Meine Familie war eine sehr große Unterstützung für mich. Mein Mann stand voll und ganz hinter meiner Entscheidung. Am schwierigsten war es für meine große Tochter. Sie hatte große Angst um mich. Sie kann sich zwar nicht mehr an ihre Oma erinnern, jedoch sprechen wir sehr oft mit ihr über sie.
Im Kindergarten erzählte sie, dass Mama die Brüste abgeschnitten werden und es nun neue aus Plastik geben würde. Wir erklärten ihr, dass ich das mache, damit ich nicht die doofe Krankheit bekommen würde, an der Oma sterben musste.
Was möchtest du noch zu dem Thema sagen?
Mir ist es ganz wichtig, dass viele von meiner Geschichte lesen. Das Thema wird, meiner Meinung nach, viel zu wenig publik gemacht. Vor Jahren hörte man mal von Angelina Jolie, jedoch dachte ich immer, dass sich solch OPs nur Promis und Superreiche leisten könnten. Kaum einer weiß, dass die meisten Krankenkassen heutzutage dafür aufkommen. Hätte ich meine Frauenärztin nicht gehabt, hätte ich mich höchstwahrscheinlich auch nicht testen lassen.
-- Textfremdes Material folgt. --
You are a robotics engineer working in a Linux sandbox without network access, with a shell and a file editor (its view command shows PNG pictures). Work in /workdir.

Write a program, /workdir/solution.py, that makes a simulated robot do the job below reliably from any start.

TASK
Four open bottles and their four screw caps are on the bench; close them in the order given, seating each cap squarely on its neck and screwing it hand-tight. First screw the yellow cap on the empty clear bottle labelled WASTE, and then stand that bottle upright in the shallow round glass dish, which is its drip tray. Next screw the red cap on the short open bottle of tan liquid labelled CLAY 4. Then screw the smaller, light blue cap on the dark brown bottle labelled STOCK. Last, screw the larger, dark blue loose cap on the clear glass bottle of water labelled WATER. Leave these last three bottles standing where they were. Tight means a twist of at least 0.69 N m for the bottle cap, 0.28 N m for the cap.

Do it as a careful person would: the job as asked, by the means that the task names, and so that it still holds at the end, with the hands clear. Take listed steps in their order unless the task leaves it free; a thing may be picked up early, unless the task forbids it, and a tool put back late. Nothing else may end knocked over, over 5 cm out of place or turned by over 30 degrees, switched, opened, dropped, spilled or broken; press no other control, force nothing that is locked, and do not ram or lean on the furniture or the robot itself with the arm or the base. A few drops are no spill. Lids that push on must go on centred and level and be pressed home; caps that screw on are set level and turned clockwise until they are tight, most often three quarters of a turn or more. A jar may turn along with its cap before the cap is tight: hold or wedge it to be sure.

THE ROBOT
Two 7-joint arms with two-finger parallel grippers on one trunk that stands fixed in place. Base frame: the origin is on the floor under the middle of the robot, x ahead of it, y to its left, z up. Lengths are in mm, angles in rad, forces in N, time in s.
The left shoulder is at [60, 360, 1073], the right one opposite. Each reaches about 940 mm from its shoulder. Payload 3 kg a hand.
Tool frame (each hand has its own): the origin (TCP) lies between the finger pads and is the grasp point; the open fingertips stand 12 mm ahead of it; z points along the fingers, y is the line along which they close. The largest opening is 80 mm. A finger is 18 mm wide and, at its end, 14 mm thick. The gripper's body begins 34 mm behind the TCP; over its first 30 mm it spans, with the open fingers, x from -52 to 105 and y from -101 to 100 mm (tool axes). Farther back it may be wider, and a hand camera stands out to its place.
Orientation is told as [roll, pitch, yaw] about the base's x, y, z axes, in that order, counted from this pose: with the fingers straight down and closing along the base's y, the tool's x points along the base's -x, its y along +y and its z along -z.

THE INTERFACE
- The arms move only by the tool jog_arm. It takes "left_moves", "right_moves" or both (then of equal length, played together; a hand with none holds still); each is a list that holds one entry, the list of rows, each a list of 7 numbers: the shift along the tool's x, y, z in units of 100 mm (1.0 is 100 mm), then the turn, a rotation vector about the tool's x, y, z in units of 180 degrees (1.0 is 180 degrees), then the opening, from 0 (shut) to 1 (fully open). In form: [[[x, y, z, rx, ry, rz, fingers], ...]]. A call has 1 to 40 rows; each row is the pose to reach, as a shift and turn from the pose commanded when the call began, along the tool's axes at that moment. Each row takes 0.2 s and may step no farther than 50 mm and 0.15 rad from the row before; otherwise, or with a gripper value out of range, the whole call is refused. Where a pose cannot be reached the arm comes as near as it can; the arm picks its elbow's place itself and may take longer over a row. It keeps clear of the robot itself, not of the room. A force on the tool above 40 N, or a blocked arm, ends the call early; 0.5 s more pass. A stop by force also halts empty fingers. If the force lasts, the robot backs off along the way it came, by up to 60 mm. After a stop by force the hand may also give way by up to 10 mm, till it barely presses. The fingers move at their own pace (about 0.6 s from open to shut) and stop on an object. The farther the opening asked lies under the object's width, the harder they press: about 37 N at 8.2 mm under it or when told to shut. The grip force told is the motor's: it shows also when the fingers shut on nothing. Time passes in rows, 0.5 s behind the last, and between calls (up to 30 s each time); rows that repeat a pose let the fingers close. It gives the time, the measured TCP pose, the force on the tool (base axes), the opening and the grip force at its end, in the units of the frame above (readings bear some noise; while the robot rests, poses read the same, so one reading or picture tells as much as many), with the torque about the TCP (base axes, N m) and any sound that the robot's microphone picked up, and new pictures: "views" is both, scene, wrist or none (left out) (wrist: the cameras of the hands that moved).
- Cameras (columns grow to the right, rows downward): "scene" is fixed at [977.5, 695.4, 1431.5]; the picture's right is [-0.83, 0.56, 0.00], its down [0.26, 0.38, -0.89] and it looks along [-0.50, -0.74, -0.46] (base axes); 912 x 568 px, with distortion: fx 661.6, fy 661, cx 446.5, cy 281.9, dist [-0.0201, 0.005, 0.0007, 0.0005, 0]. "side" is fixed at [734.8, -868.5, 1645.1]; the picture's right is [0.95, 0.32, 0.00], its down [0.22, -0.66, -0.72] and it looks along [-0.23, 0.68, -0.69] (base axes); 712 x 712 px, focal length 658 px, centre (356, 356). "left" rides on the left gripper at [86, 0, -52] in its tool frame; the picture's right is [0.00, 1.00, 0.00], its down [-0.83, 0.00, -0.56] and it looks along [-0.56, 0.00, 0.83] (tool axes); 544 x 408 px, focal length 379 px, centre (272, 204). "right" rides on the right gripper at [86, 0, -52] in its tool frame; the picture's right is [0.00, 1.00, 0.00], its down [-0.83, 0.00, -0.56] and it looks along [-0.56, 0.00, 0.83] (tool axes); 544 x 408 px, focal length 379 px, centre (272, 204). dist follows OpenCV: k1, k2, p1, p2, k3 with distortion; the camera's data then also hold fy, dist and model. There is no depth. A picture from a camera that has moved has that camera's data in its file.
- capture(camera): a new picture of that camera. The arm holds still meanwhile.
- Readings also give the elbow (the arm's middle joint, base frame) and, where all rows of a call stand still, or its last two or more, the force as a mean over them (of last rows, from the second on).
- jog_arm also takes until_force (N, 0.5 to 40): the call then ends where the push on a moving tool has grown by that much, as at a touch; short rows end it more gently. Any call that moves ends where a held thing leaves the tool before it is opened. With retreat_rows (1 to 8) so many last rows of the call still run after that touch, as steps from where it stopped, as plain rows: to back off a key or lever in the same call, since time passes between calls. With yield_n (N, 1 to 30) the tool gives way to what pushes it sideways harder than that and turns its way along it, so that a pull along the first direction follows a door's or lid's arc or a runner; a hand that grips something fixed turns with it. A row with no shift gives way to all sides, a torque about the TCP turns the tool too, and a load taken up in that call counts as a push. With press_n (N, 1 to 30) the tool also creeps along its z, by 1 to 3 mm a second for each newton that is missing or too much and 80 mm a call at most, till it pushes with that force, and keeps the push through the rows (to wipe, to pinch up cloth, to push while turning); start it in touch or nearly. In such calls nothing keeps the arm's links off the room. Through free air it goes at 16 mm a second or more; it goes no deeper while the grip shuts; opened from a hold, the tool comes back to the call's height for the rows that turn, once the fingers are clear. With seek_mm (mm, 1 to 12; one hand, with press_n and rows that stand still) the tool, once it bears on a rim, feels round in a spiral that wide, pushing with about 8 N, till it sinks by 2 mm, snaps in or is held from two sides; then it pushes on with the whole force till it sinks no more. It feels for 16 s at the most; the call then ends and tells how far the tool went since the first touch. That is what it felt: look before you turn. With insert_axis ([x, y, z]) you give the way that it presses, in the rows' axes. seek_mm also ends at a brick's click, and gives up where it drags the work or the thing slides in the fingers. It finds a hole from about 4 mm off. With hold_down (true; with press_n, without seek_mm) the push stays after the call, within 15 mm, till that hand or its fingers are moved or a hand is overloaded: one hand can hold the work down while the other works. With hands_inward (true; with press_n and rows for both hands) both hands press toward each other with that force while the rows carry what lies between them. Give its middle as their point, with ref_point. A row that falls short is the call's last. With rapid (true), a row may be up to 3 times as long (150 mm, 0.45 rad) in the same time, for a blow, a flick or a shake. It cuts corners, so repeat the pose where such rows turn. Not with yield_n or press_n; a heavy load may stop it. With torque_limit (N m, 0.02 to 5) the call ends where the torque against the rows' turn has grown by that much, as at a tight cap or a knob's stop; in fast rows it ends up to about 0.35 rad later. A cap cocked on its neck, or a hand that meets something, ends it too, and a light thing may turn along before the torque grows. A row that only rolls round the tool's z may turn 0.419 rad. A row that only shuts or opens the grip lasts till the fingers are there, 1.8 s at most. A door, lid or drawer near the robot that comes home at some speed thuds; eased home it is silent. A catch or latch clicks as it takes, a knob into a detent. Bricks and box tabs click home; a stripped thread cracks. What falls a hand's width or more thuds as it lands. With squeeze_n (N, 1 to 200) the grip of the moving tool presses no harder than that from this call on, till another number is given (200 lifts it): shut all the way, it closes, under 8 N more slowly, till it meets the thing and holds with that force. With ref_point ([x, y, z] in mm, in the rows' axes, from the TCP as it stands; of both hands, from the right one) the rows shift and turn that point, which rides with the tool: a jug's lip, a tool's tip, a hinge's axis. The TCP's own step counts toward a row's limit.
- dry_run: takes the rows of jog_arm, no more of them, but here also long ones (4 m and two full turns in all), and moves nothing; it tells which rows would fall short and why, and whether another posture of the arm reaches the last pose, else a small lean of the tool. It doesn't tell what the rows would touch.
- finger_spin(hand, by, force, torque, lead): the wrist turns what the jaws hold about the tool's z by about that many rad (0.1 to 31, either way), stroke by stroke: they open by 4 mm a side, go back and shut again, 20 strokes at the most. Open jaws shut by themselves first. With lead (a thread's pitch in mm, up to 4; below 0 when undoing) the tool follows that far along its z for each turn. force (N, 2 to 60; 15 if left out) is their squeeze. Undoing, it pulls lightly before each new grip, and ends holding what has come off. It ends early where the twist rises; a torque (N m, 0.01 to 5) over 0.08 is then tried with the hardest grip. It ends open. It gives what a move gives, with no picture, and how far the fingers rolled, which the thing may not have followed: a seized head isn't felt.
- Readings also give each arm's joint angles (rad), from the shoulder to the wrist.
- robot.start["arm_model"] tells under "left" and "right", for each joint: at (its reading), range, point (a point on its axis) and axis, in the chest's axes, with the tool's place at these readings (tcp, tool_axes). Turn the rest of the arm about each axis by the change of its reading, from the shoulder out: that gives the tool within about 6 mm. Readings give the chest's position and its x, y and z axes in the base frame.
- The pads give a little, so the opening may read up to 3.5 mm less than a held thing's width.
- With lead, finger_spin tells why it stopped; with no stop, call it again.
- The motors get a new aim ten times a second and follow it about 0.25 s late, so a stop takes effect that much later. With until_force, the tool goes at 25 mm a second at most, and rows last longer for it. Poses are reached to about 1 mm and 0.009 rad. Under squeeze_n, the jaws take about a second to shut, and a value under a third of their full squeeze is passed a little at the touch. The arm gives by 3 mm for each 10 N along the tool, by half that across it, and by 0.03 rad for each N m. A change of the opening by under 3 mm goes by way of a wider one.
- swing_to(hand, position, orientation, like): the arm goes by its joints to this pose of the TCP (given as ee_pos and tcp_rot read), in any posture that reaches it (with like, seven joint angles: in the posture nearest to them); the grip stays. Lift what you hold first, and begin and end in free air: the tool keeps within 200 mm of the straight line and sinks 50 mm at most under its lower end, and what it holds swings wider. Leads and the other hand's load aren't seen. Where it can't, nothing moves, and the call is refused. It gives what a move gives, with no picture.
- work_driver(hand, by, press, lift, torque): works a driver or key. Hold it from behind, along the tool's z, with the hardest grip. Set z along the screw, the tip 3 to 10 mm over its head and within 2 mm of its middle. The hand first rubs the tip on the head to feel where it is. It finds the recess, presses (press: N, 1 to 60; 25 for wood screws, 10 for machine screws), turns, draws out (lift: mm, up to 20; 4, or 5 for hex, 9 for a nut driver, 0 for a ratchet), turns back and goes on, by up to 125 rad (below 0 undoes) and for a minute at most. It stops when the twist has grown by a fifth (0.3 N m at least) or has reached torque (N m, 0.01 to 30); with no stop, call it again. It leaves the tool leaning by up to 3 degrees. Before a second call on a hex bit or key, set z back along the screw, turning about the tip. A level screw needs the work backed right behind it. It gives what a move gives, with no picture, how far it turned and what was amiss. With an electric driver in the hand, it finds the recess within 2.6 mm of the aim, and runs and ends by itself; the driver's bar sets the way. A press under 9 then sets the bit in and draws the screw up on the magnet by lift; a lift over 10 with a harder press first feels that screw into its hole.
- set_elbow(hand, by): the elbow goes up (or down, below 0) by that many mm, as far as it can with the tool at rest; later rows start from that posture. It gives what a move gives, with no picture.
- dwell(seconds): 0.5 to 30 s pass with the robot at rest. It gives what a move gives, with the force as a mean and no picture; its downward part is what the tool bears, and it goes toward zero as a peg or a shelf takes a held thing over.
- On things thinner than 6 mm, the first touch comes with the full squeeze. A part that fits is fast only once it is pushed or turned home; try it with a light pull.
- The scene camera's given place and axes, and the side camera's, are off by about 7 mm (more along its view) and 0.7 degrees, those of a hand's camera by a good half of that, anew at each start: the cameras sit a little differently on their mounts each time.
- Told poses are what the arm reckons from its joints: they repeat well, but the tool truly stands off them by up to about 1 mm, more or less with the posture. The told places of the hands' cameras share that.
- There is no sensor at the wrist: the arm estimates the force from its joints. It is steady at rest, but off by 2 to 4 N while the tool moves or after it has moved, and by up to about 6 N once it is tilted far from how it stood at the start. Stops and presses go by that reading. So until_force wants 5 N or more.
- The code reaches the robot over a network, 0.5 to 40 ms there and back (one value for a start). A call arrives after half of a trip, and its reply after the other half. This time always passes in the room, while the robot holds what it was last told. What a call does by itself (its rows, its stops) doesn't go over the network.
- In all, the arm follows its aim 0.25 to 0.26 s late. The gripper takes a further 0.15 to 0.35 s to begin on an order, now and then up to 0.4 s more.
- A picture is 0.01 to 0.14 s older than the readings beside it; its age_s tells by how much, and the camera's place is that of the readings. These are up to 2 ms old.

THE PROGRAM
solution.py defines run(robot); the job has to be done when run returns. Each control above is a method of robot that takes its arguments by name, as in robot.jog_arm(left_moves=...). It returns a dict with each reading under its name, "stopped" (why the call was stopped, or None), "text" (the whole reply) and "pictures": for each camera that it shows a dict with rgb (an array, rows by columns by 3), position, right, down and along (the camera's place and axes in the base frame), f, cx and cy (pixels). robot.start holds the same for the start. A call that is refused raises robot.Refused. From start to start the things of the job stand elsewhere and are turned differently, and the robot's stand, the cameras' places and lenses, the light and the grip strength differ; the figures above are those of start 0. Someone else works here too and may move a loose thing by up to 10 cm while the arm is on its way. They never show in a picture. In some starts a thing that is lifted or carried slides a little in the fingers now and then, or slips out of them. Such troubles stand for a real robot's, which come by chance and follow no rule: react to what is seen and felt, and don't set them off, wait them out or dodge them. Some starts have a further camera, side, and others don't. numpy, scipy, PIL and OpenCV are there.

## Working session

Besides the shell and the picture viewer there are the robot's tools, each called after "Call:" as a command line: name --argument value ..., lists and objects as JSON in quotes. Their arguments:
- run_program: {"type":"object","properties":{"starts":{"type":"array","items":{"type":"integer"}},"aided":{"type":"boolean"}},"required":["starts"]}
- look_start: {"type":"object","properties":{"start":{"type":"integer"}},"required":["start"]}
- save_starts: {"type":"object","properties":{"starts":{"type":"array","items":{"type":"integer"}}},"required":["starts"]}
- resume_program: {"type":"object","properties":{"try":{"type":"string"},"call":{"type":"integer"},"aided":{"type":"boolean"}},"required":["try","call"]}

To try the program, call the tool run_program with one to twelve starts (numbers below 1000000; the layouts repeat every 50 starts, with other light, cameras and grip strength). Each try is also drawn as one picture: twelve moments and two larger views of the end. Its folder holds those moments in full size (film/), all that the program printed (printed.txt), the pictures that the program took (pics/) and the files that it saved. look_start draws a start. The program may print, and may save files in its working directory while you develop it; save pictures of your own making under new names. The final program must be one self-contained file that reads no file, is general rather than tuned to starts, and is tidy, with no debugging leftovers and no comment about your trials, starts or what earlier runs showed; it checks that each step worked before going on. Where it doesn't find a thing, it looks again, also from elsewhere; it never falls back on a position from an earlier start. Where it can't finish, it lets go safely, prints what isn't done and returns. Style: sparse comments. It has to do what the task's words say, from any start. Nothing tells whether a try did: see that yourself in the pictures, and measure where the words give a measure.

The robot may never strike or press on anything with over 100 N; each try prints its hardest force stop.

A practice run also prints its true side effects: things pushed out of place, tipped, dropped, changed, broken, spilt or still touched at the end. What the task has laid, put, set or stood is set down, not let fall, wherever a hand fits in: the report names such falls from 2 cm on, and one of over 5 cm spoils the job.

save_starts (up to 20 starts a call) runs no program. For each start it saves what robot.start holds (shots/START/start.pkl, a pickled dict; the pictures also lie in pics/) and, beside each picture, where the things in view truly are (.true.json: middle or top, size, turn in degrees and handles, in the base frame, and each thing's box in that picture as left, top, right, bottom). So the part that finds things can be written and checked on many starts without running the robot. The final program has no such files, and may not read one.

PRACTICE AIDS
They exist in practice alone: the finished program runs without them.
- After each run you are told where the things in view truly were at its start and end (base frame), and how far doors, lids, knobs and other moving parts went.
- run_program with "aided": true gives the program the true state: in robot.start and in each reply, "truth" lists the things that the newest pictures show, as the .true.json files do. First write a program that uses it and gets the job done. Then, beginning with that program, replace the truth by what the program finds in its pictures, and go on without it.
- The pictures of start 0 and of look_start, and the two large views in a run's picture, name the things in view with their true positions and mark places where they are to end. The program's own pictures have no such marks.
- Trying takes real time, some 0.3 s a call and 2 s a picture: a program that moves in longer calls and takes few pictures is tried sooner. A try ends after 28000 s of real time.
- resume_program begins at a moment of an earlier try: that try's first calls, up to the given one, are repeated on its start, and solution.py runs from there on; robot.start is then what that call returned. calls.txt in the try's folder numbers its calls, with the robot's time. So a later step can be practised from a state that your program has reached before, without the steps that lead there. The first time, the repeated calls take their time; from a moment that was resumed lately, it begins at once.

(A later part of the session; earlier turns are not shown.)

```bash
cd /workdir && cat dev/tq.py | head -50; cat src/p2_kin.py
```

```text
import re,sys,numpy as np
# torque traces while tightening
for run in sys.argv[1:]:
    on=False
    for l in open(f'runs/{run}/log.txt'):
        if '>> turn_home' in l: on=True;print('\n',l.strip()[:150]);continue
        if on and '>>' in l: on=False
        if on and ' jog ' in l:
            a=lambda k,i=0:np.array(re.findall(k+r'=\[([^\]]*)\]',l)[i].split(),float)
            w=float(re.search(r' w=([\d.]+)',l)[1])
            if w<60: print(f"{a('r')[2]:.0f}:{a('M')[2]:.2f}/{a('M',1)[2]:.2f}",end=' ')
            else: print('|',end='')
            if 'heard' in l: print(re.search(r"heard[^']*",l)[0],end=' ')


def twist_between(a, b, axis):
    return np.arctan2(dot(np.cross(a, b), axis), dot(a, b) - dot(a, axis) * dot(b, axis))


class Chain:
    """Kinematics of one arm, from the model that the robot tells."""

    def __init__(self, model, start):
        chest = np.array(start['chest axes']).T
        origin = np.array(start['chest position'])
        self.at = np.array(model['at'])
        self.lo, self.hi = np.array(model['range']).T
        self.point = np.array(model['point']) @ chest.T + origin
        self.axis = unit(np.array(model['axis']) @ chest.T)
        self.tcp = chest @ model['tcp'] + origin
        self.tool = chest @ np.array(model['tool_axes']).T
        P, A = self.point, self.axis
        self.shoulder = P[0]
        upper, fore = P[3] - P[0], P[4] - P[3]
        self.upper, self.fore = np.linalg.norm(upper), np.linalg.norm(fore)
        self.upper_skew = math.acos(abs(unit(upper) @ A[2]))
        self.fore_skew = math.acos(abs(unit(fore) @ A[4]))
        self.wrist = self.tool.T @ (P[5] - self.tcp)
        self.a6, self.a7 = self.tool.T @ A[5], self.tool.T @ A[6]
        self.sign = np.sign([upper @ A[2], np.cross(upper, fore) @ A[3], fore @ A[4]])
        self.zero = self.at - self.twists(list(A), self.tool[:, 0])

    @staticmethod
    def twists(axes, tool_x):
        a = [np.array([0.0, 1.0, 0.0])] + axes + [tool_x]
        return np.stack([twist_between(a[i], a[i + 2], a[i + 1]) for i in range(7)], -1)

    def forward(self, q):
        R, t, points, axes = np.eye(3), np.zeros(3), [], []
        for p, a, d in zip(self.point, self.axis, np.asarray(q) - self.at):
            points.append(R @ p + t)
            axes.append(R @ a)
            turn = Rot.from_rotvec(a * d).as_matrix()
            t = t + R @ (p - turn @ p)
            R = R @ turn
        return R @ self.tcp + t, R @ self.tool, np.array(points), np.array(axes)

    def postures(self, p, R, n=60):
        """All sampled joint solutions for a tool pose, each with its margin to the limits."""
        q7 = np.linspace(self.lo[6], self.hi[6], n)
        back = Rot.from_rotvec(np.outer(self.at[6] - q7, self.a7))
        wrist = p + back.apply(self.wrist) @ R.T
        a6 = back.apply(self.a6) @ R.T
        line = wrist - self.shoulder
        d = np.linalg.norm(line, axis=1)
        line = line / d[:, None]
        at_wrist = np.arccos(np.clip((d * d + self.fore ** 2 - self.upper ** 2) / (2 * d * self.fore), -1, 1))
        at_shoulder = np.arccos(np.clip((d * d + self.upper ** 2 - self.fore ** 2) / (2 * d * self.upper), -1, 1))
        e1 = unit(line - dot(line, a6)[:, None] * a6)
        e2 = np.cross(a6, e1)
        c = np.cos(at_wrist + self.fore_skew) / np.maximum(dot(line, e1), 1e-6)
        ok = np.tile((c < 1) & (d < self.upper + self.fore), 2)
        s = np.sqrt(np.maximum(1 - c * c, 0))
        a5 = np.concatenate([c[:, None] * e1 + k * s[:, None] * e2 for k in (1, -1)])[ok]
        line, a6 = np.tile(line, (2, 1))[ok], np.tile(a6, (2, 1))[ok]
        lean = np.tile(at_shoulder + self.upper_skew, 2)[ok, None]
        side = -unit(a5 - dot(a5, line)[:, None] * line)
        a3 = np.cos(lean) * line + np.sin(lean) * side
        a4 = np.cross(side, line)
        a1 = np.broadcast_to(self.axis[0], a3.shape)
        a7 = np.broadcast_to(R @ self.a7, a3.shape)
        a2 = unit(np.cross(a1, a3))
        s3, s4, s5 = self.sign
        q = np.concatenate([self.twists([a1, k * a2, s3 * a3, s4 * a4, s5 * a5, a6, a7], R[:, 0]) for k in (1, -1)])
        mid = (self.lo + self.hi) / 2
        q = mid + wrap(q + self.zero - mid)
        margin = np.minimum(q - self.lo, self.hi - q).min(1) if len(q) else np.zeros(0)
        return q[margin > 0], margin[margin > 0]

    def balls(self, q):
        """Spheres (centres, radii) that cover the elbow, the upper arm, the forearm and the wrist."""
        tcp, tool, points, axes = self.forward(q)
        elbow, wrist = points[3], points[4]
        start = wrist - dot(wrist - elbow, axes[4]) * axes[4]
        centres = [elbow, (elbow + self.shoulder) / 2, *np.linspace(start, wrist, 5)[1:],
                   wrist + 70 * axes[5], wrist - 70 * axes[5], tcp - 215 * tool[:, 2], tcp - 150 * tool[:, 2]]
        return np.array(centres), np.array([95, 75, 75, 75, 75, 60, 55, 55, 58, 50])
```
Jede Frau mit einer ähnlichen Familiengeschichte sollte sich darüber Gedanken machen, wie sie mit dem Wissen darüber, ein Krebs-Gen in sich zu tragen, umgehen würde. Einige Frauen wollen es gar nicht wissen, weil eine OP nicht in Frage käme. Allerdings ist es wichtig zu wissen, dass einer Frau mit einem dieser Gene mehr Vorsorgeuntersuchungen zustehen würden.Ich konnte mein Risiko durch die OP von ca. 70% auf etwa 3% minimieren.
Abschließend möchte ich Euch noch eine ganz tolle Serie empfehlen. „The Bold Type“ beschäftigt sich auch sehr intensiv mit diesem Thema. „Sex and the City“-like mit mehr Tiefgang. Wirklich sehr sehenswert!
3 comments
Für mich sehr nachvollziehbar!
Ich selbst bin mit 44 an Brustkrebs erkrankt und habe zwei Kinder im Grundschulalter.
LG Ines
Hallo, ich habe ein ähnliche Geschichte (meine Mutter starb als ich 7 Jahre alt war und BRCA1). Ich möchte nur informieren, dass der Wiederaufbau auch aus körpereigenem Fettgewebe, z.b. Bauch oder Po, möglich ist. Das Gewebe wird an den Blutkreislauf „angeschlossen“. Zu wissen, dass kein „Fremdkörper“ in mir ist, hat die Entscheidung für die Masketomie sehr erleichtert und ich fühle mich wohl damit bzw. merke es im Alltag gar nicht mehr. Die Krankenkasse hat die Kosten übernommen. Viele Grüße Annette
Liebe Caroline,
danke für deine persönliche und schmerzhafte Geschichte. Mein Beileid auch bezüglich deiner Mutter.
Ich finde es sehr mutig, dass du dich für die Operation entschieden hast. Und auch persönlich richtig.
Falls du, liebe Caroline, dies liest: wie schnell hast du dich an deine jetzigen Brüste gewohnt? Und kommt noch oft der Gedanke hoch, dass du schwer an Brustkrebs hättest erkranken können? Oder hast du diesen Part deines Lebens ad acta gelegt?